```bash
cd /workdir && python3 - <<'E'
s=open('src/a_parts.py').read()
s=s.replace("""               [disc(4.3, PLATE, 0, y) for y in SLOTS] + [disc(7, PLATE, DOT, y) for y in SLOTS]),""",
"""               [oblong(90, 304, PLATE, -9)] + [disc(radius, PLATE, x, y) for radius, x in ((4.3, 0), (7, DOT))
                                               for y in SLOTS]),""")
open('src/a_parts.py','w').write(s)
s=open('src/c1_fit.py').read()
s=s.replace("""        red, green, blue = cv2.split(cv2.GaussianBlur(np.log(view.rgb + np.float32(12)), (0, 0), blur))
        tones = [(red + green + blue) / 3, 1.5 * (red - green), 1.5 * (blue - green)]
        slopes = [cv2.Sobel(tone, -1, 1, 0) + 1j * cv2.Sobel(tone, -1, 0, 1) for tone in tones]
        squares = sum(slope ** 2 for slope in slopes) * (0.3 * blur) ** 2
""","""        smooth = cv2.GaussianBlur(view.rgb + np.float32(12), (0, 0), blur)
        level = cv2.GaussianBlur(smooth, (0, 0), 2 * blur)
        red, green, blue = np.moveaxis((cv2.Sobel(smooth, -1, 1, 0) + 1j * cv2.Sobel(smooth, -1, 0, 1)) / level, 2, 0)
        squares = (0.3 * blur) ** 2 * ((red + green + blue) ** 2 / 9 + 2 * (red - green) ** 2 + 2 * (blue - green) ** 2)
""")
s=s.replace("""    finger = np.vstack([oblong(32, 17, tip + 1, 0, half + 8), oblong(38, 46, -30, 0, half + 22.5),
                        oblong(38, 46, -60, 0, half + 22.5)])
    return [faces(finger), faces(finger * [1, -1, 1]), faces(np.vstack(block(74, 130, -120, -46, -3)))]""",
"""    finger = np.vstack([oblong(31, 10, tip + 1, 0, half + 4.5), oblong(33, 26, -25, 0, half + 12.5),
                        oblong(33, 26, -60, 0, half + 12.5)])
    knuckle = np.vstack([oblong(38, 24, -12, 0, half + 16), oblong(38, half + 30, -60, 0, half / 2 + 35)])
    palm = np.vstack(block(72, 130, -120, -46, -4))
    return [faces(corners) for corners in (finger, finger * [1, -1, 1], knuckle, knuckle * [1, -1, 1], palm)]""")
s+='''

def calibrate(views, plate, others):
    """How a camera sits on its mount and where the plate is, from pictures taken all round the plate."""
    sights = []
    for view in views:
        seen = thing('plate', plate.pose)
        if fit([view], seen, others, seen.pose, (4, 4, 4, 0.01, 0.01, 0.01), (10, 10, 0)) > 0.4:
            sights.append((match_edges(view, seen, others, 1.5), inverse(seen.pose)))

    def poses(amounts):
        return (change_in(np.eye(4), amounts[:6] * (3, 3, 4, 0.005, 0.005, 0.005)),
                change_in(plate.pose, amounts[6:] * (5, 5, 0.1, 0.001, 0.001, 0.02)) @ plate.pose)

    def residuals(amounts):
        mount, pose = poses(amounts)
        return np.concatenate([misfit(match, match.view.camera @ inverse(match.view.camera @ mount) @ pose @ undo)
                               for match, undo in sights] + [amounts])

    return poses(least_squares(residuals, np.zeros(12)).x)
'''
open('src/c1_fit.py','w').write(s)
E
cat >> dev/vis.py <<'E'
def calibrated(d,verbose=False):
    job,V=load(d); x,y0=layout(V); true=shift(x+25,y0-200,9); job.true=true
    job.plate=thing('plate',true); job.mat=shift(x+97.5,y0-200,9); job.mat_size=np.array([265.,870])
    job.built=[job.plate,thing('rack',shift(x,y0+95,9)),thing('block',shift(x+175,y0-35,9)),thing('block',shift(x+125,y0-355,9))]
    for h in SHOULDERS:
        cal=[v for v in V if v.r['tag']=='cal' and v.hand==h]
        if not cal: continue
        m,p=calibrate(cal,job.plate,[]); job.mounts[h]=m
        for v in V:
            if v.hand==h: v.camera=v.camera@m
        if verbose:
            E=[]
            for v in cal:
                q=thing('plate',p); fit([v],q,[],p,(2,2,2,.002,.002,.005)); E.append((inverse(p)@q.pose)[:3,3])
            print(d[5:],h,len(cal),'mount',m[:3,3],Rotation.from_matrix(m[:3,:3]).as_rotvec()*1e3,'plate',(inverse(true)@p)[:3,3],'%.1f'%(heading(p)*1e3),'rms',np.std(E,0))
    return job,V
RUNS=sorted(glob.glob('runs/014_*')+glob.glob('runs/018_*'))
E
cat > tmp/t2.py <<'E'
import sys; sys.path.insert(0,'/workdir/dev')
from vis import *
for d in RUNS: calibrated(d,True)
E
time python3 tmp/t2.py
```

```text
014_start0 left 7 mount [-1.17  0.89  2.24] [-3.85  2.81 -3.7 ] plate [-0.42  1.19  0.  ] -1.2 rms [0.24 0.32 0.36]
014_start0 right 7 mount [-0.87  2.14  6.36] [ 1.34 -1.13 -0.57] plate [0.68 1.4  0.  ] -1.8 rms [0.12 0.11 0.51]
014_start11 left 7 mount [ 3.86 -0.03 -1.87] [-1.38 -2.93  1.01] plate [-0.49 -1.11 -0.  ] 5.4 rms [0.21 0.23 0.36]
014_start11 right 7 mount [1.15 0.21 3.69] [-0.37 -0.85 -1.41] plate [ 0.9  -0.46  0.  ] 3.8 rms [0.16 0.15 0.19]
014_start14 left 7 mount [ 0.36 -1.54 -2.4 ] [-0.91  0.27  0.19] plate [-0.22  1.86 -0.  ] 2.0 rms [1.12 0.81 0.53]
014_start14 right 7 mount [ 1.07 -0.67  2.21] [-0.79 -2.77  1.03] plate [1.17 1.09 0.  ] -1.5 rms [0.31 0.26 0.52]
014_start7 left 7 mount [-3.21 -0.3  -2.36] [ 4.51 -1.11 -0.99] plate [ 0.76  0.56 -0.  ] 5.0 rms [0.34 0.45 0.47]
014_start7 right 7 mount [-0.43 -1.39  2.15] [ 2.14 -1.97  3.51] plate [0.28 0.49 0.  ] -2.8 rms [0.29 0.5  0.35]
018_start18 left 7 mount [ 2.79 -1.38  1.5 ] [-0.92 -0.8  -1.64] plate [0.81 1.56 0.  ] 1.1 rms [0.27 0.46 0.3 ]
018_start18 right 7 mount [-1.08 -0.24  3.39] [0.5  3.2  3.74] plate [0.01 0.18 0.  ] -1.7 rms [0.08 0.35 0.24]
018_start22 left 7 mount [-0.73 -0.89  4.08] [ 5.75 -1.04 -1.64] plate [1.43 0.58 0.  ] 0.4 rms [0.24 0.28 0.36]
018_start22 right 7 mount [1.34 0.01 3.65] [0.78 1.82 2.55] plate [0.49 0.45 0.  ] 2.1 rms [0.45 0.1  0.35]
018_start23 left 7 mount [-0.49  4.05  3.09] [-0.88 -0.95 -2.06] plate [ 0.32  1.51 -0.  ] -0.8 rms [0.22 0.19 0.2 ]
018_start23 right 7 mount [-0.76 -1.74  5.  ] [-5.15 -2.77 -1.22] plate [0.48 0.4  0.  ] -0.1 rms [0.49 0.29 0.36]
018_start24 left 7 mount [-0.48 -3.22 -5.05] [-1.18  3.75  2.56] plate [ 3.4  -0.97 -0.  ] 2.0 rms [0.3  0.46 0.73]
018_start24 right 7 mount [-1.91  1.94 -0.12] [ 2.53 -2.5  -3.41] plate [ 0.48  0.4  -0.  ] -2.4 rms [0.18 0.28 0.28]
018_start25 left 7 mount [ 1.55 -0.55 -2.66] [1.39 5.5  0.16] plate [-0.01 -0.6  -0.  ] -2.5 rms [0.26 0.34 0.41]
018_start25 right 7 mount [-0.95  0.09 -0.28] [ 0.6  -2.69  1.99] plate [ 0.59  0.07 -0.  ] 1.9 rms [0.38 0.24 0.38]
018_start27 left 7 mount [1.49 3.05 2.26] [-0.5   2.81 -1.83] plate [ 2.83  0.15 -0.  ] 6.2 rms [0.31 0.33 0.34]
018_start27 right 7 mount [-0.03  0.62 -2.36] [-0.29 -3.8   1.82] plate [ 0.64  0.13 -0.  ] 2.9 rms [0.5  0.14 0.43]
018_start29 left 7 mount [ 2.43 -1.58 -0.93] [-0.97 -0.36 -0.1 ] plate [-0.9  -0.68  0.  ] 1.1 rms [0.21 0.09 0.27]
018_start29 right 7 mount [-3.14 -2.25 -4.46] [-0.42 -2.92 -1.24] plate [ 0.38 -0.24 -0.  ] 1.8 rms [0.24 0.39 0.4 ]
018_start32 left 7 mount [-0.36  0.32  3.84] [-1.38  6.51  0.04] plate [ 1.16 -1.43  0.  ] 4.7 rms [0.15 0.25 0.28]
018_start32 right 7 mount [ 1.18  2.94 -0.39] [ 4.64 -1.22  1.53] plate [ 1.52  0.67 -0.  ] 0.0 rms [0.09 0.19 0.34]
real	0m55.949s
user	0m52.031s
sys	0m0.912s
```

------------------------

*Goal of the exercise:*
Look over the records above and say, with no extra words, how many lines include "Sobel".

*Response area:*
2